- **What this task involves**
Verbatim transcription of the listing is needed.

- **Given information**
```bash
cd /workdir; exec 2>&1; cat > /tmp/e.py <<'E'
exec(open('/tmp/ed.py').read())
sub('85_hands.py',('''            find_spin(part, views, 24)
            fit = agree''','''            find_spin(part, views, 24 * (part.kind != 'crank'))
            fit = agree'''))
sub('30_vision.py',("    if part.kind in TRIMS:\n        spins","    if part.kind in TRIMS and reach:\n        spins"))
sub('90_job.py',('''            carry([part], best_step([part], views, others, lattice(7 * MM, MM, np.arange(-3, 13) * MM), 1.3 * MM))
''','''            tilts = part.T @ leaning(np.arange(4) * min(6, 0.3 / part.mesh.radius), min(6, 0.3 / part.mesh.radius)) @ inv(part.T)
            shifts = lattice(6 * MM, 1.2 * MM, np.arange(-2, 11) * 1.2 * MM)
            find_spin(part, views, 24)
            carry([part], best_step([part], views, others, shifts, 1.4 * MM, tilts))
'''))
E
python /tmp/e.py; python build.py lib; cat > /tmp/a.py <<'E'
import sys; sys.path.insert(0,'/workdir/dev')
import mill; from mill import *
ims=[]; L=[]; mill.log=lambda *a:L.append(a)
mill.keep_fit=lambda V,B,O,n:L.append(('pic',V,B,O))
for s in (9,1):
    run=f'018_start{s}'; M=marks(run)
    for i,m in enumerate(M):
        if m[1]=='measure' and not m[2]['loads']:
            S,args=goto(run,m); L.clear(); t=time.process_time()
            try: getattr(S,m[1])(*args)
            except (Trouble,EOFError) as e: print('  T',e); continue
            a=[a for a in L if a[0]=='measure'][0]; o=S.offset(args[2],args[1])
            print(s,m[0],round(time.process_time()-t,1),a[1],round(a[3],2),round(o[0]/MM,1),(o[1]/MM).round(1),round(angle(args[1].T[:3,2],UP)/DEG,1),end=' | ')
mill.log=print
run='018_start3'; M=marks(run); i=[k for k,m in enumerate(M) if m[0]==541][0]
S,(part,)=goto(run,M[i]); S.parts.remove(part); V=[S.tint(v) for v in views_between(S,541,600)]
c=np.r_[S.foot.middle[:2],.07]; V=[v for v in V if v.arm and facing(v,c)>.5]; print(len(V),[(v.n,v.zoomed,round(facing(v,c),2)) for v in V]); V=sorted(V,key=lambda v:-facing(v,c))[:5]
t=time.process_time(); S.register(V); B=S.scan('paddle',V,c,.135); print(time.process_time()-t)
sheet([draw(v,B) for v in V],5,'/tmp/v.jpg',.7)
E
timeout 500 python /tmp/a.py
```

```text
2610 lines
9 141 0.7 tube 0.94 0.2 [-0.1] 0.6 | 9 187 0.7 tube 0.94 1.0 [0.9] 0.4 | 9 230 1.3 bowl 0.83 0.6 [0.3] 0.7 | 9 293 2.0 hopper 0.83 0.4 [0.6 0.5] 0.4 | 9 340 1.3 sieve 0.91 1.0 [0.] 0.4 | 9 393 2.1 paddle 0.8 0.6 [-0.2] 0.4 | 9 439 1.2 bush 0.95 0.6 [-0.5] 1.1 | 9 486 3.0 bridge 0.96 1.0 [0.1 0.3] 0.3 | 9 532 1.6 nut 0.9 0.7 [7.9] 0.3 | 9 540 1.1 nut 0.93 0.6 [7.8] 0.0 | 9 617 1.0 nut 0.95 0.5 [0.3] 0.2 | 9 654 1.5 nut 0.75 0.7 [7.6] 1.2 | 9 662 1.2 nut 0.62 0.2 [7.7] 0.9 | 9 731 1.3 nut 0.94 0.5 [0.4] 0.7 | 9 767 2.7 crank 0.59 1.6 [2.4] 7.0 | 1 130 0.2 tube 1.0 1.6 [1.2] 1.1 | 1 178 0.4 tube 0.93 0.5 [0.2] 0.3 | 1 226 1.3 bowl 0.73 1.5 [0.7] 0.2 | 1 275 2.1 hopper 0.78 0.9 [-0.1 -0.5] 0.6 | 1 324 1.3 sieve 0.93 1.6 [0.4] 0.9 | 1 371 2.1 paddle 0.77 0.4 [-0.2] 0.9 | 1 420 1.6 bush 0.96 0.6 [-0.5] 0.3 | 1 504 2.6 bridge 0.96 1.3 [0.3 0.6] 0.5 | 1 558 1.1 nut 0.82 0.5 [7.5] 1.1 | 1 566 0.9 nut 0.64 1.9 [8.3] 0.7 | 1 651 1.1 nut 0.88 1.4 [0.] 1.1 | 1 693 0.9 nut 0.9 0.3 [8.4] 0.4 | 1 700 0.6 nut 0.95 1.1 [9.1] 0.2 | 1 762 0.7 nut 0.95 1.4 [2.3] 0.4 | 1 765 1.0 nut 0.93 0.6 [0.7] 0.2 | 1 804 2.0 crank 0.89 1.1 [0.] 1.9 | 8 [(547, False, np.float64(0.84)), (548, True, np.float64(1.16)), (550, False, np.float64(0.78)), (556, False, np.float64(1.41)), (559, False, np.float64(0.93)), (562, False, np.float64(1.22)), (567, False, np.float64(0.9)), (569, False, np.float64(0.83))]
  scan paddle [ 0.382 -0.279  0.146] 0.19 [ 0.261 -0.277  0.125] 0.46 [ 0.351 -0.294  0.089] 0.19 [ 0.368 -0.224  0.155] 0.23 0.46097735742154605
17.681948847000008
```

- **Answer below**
```bash
cd /workdir; exec 2>&1; cat > /tmp/e.py <<'E'
exec(open('/tmp/ed.py').read())
sub('85_hands.py',('''            find_spin(part, views, 24)
            fit = agree''','''            find_spin(part, views, 24 * (part.kind != 'crank'))
            fit = agree'''))
sub('30_vision.py',("    if part.kind in TRIMS:\n        spins","    if part.kind in TRIMS and reach:\n        spins"))
sub('90_job.py',('''            carry([part], best_step([part], views, others, lattice(7 * MM, MM, np.arange(-3, 13) * MM), 1.3 * MM))
''','''            tilts = part.T @ leaning(np.arange(4) * min(6, 0.3 / part.mesh.radius), min(6, 0.3 / part.mesh.radius)) @ inv(part.T)
            shifts = lattice(6 * MM, 1.2 * MM, np.arange(-2, 11) * 1.2 * MM)
            find_spin(part, views, 24)
            carry([part], best_step([part], views, others, shifts, 1.4 * MM, tilts))
'''))
E
python /tmp/e.py; python build.py lib; cat > /tmp/a.py <<'E'
import sys; sys.path.insert(0,'/workdir/dev')
import mill; from mill import *
ims=[]; L=[]; mill.log=lambda *a:L.append(a)
mill.keep_fit=lambda V,B,O,n:L.append(('pic',V,B,O))
for s in (9,1):
    run=f'018_start{s}'; M=marks(run)
    for i,m in enumerate(M):
        if m[1]=='measure' and not m[2]['loads']:
            S,args=goto(run,m); L.clear(); t=time.process_time()
            try: getattr(S,m[1])(*args)
            except (Trouble,EOFError) as e: print('  T',e); continue
            a=[a for a in L if a[0]=='measure'][0]; o=S.offset(args[2],args[1])
            print(s,m[0],round(time.process_time()-t,1),a[1],round(a[3],2),round(o[0]/MM,1),(o[1]/MM).round(1),round(angle(args[1].T[:3,2],UP)/DEG,1),end=' | ')
mill.log=print
run='018_start3'; M=marks(run); i=[k for k,m in enumerate(M) if m[0]==541][0]
S,(part,)=goto(run,M[i]); S.parts.remove(part); V=[S.tint(v) for v in views_between(S,541,600)]
c=np.r_[S.foot.middle[:2],.07]; V=[v for v in V if v.arm and facing(v,c)>.5]; print(len(V),[(v.n,v.zoomed,round(facing(v,c),2)) for v in V]); V=sorted(V,key=lambda v:-facing(v,c))[:5]
t=time.process_time(); S.register(V); B=S.scan('paddle',V,c,.135); print(time.process_time()-t)
sheet([draw(v,B) for v in V],5,'/tmp/v.jpg',.7)
E
timeout 500 python /tmp/a.py
```

```text
2610 lines
9 141 0.7 tube 0.94 0.2 [-0.1] 0.6 | 9 187 0.7 tube 0.94 1.0 [0.9] 0.4 | 9 230 1.3 bowl 0.83 0.6 [0.3] 0.7 | 9 293 2.0 hopper 0.83 0.4 [0.6 0.5] 0.4 | 9 340 1.3 sieve 0.91 1.0 [0.] 0.4 | 9 393 2.1 paddle 0.8 0.6 [-0.2] 0.4 | 9 439 1.2 bush 0.95 0.6 [-0.5] 1.1 | 9 486 3.0 bridge 0.96 1.0 [0.1 0.3] 0.3 | 9 532 1.6 nut 0.9 0.7 [7.9] 0.3 | 9 540 1.1 nut 0.93 0.6 [7.8] 0.0 | 9 617 1.0 nut 0.95 0.5 [0.3] 0.2 | 9 654 1.5 nut 0.75 0.7 [7.6] 1.2 | 9 662 1.2 nut 0.62 0.2 [7.7] 0.9 | 9 731 1.3 nut 0.94 0.5 [0.4] 0.7 | 9 767 2.7 crank 0.59 1.6 [2.4] 7.0 | 1 130 0.2 tube 1.0 1.6 [1.2] 1.1 | 1 178 0.4 tube 0.93 0.5 [0.2] 0.3 | 1 226 1.3 bowl 0.73 1.5 [0.7] 0.2 | 1 275 2.1 hopper 0.78 0.9 [-0.1 -0.5] 0.6 | 1 324 1.3 sieve 0.93 1.6 [0.4] 0.9 | 1 371 2.1 paddle 0.77 0.4 [-0.2] 0.9 | 1 420 1.6 bush 0.96 0.6 [-0.5] 0.3 | 1 504 2.6 bridge 0.96 1.3 [0.3 0.6] 0.5 | 1 558 1.1 nut 0.82 0.5 [7.5] 1.1 | 1 566 0.9 nut 0.64 1.9 [8.3] 0.7 | 1 651 1.1 nut 0.88 1.4 [0.] 1.1 | 1 693 0.9 nut 0.9 0.3 [8.4] 0.4 | 1 700 0.6 nut 0.95 1.1 [9.1] 0.2 | 1 762 0.7 nut 0.95 1.4 [2.3] 0.4 | 1 765 1.0 nut 0.93 0.6 [0.7] 0.2 | 1 804 2.0 crank 0.89 1.1 [0.] 1.9 | 8 [(547, False, np.float64(0.84)), (548, True, np.float64(1.16)), (550, False, np.float64(0.78)), (556, False, np.float64(1.41)), (559, False, np.float64(0.93)), (562, False, np.float64(1.22)), (567, False, np.float64(0.9)), (569, False, np.float64(0.83))]
  scan paddle [ 0.382 -0.279  0.146] 0.19 [ 0.261 -0.277  0.125] 0.46 [ 0.351 -0.294  0.089] 0.19 [ 0.368 -0.224  0.155] 0.23 0.46097735742154605
17.681948847000008
```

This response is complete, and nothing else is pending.